Вскоре машина уже была битком набита багажом, часть которого пристегнули прочными ремнями к подножкам, а Пепи был погребен под вещами на заднем сидении. Барон и Симон сели впереди, Платтингер помахал на прощание, и машина с потушенными фарами выехала на пустынную вечернюю улицу. Свернув на Ринг{35} и проезжая мимо площади Хельденплац{36}, барон кинул беглый прощальный взгляд на башню собора Святого Стефана, врезавшуюся в серое небо подобно темному мечу. Затем склонился к рулю и дал газ.
Когда они миновали Пуркерсдорф, случилось небольшое происшествие. Симон повернулся назад, чтобы осведомиться о самочувствии зажатого Пепи, и увидел на самом верхнем чемодане призрачный силуэт пригнувшейся выдры.

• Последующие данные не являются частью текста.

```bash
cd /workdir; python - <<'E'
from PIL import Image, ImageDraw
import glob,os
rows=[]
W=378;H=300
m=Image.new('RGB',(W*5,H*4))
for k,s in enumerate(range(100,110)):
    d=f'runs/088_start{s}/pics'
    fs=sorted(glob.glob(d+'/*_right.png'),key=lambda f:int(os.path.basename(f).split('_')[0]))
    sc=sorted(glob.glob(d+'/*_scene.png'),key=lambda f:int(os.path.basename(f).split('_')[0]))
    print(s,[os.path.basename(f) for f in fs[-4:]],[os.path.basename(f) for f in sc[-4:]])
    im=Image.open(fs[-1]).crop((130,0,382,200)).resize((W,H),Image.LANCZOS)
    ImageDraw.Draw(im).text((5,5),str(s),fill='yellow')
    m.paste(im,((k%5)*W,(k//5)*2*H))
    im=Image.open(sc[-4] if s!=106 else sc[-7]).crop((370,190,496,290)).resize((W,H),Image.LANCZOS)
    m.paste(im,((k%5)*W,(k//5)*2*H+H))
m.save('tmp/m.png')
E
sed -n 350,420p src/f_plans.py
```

— Выдра! — крикнул Симон барону сквозь свист ветра и шум мотора.
— Где? — прокричал барон.
— Позади вас!
Барон сбавил скорость и, крепко удерживая руль одной рукой, обернулся. Потом спокойно опустил руку в карман, вытащил пистолет, взвел курок, снова обернулся, прицелился и выстрелил. Выдра с раздробленным черепом свалилась вниз, прокатилась по крышке багажника и осталась лежать на дороге. Не говоря ни слова, барон положил пистолет в отделение для перчаток и попросил Симона прикурить ему сигарету.
После полуночи они добрались до границы близ Зальцбурга. Не сбавляя скорости, пронеслись мимо храпящих таможенников.
— Что, кто-то проехал? — прохрюкал таможенный обервахмистр таможенному унтерфельдфебелю.
— Да ну! Счас вернется! — пробормотал таможенный унтерфельдфебель и с кряхтением повернулся на другой бок.
— Черт, — проворчал обервахмистр, — а я думал, ты кого-то пропустил.
Он глянул на здоровенный зад сослуживца, потянулся, зевнул и уснул.
Барон направлялся в Шотландию. Сперва он предполагал воспользоваться гостеприимством дядюшки Станисласа, проживавшего в Рюссельбурге в качестве наследника майората{37}, но Станислас д'Анна, барон фон Кройц-Квергейм, маркиз ди Негрофельтре, хозяин Рюссельбурга, Цангенберга и Вурмштайна, был впавшим в детство маразматиком и рассчитывать на его помощь не приходилось. К тому же, уединенный Рюссельбург был мало пригоден для развертывания дальнейшей кампании. Зато в Шотландии в замке Киллекилликранк обитала в высшей степени многочисленная семья его матери, народец грубый и необузданный, но сердечный, его отпрыски по всему миру наворовали, награбили и наторговали несметные сокровища, осевшие в конце концов в фамильной резиденции. Киллекилликранк — город, крепость, арсенал и сокровищница, вавилонская башня преданности роду. Однажды барон уже гостил у родичей, когда безуспешно гонялся за Лох-Несским чудовищем, и был ими принят дружески. Теперь же он уповал, что удастся уговорить их на вылазку в их духе.